Document Type

Article

Abstract

We think of scams primarily as a problem for older adults. Indeed, in the past few years, states and the federal government have undertaken a range of legal actions designed to prevent seniors, as a distinct class, from scams-- from more harshly punishing perpetrators of scams directed towards older adults to authorizing financial institutions to closely monitor and rapidly freeze the accounts of their older clients. But this successful, popular, and bipartisan law reform movement has taken place without a thorough empirical understanding of whether, in fact, seniors fall victim to scams more frequently than other age groups.
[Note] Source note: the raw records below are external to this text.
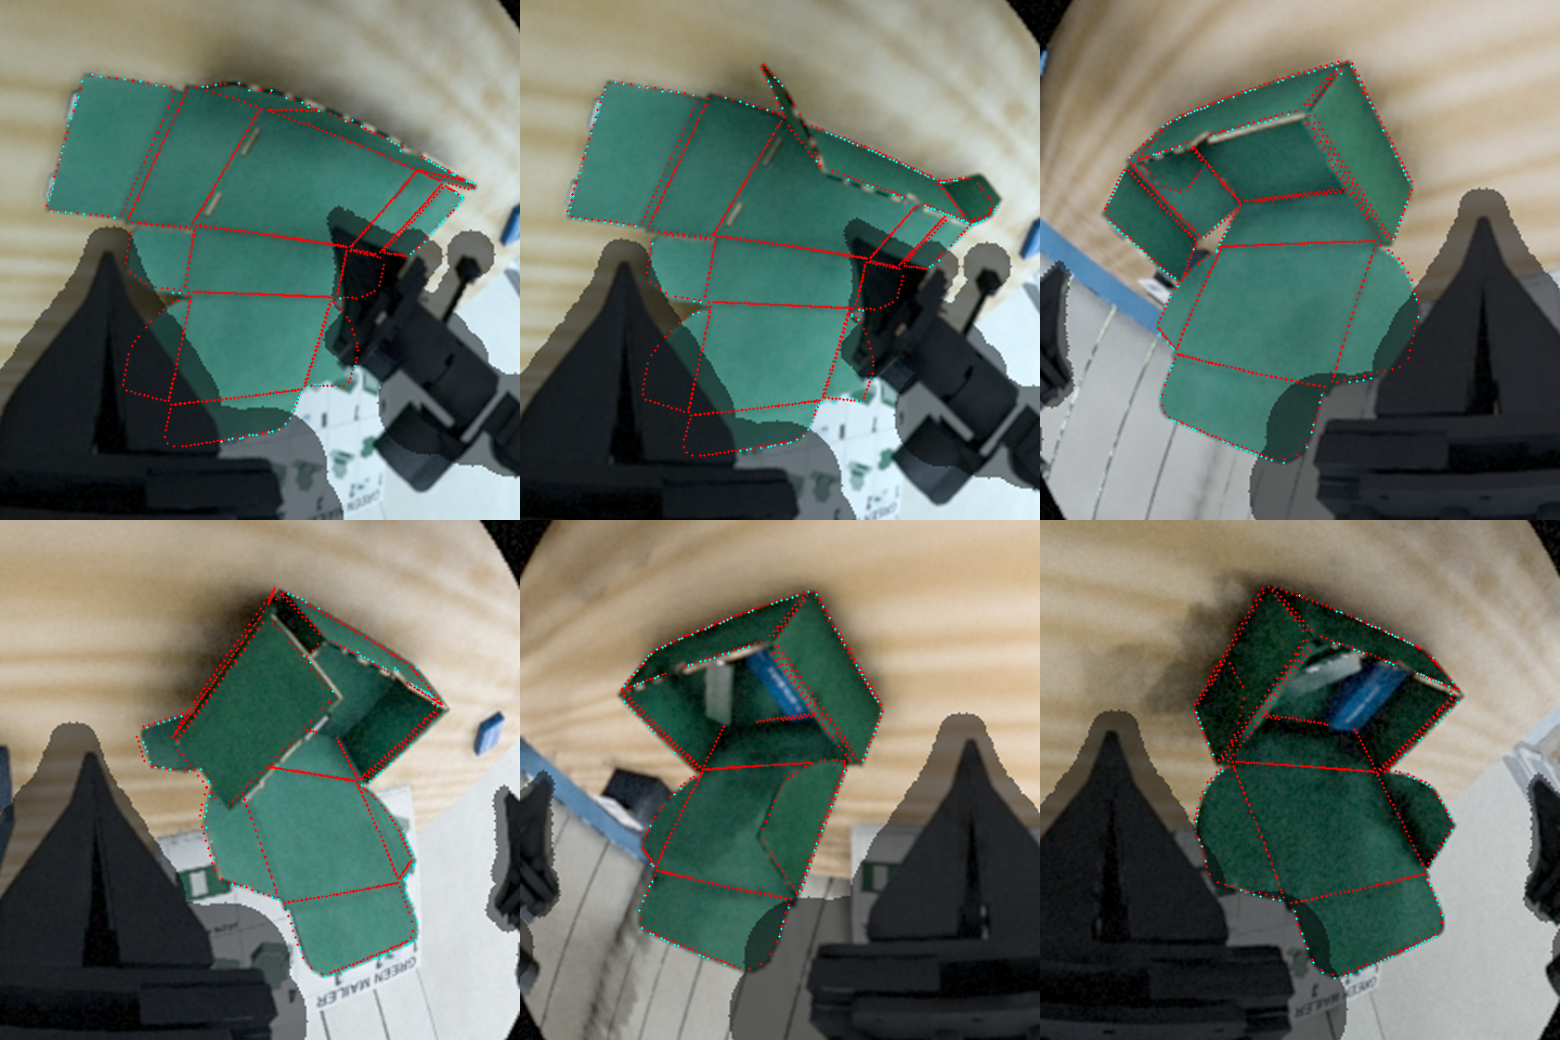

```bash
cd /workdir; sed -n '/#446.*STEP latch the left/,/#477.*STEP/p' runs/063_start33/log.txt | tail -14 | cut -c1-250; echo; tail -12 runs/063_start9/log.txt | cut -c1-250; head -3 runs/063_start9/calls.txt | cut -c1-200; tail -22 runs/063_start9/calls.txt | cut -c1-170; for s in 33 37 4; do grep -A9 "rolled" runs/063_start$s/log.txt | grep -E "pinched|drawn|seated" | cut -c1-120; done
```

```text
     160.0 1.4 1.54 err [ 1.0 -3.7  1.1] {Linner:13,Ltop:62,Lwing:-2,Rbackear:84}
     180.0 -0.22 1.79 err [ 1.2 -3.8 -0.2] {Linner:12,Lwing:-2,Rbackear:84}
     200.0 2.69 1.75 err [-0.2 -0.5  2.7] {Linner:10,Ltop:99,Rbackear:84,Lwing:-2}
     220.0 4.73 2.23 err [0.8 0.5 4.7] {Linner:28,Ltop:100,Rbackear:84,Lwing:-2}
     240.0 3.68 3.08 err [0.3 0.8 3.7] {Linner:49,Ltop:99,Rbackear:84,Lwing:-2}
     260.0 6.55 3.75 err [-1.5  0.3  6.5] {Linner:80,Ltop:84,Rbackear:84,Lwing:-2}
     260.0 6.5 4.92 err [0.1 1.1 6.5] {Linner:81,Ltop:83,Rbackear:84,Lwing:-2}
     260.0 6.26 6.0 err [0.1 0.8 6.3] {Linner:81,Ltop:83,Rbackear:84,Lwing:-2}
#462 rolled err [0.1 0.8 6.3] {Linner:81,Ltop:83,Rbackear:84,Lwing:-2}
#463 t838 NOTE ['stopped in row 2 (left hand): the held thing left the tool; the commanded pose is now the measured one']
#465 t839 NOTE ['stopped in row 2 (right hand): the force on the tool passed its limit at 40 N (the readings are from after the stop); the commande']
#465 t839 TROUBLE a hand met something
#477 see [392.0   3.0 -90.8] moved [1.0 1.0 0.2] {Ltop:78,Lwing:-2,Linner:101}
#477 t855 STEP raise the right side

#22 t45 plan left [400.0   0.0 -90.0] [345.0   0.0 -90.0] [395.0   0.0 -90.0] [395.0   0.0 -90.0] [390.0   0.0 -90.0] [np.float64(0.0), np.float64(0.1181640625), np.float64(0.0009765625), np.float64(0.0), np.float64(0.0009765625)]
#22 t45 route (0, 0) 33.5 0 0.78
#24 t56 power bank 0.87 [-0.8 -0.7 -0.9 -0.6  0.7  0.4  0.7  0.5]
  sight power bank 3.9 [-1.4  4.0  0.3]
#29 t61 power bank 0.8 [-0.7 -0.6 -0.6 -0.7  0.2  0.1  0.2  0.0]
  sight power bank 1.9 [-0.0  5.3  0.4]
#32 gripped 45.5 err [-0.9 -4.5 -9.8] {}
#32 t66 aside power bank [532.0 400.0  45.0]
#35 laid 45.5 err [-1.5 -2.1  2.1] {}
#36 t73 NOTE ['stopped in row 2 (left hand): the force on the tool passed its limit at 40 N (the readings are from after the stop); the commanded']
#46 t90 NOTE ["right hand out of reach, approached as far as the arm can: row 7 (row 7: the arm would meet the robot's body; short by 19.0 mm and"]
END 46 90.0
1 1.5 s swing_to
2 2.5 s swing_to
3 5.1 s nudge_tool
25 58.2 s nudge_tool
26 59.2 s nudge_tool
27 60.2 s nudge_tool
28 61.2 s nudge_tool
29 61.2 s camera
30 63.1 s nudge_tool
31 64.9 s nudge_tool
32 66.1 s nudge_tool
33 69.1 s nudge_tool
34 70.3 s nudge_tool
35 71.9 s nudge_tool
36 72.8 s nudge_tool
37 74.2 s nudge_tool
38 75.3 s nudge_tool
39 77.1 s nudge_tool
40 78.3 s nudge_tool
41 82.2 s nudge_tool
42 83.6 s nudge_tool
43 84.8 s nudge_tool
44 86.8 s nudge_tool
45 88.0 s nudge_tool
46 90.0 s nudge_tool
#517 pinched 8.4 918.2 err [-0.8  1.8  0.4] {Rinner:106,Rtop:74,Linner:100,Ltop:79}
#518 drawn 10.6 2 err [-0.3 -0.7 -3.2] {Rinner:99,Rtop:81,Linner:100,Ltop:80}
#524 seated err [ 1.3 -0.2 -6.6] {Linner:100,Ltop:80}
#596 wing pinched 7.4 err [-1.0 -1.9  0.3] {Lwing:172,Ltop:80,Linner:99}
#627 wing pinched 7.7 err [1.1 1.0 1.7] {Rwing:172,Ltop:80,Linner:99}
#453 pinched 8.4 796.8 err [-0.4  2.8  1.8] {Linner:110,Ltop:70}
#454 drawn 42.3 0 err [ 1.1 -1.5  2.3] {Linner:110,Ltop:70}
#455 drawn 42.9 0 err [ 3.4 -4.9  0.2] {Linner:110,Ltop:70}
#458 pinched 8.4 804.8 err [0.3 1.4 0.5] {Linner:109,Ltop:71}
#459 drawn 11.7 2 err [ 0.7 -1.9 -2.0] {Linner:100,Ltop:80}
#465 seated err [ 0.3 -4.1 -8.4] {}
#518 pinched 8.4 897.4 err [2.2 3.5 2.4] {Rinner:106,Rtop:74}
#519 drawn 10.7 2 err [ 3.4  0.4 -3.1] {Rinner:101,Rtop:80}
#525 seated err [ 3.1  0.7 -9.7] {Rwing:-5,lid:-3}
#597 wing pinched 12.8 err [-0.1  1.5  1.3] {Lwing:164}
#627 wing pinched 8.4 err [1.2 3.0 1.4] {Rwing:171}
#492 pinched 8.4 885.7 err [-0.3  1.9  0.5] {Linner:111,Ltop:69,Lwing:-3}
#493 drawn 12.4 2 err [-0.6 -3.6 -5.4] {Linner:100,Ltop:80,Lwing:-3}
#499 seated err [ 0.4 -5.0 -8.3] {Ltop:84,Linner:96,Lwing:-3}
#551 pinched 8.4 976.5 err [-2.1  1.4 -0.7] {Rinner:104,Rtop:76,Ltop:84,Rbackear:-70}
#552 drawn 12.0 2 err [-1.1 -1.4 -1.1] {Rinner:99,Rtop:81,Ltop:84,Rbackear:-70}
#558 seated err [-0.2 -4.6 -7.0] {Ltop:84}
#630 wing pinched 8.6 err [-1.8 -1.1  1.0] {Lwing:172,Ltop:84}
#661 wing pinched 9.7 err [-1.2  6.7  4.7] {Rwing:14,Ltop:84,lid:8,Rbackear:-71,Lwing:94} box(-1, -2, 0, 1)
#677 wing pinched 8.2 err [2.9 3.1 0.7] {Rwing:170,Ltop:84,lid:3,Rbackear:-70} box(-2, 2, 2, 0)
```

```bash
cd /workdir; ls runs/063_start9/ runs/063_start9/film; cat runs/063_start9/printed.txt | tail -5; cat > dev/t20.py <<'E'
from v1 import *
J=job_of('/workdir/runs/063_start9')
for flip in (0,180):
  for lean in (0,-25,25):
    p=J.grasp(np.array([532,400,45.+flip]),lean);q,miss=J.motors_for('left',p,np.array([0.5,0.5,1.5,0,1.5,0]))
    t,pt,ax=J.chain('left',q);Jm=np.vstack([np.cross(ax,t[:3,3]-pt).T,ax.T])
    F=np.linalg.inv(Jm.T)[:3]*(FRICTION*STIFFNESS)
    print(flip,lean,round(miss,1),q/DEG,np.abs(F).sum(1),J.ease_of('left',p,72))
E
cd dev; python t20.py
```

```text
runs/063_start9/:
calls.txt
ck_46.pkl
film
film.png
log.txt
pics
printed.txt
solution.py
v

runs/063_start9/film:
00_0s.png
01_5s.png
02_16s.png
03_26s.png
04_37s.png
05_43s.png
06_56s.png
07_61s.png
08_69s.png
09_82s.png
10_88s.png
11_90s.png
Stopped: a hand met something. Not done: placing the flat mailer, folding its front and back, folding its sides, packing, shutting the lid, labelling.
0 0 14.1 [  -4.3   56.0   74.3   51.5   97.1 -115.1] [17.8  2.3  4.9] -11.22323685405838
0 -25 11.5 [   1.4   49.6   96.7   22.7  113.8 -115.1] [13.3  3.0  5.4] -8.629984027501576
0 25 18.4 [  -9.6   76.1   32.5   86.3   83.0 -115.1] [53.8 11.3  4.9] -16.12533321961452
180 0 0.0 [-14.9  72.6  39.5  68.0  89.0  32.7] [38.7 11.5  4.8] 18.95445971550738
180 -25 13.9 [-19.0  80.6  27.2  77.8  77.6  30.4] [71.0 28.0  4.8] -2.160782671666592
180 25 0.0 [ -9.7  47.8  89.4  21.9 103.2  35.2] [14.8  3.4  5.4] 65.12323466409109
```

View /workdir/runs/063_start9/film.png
This study analyzed whether older adults were victimized by scams more frequently than younger adults during roughly the first year of the 2020 COVID-19 pandemic. A group of Americans 65 and older (n = 364) and a group ages 25-35 (n = 388) were recruited online and asked to complete a short survey about their experiences with frauds and scams during the pandemic. The results were statistically analyzed to assess whether there were any differences in how the two groups were solicited by, engaged with, and aware of consequences from four specific common scams of the pandemic, and additional scams not specifically described.

The results unsettle conventional wisdom on the shape of scam victimization. The younger group engaged with scams three times more frequently than the older group, and this disparity was statistically significant (12% to 4%; c2 = 16.41; p = .000051). Moreover, more younger adults engaged with scams than older adults as a percentage of those who had been solicited--that is, younger adults were more susceptible to scams. Although further research is required, in designing legal and policy solutions to the challenge of frauds and scams, we must acknowledge that the problem may not be limited to--nor even be most prevalent among--seniors.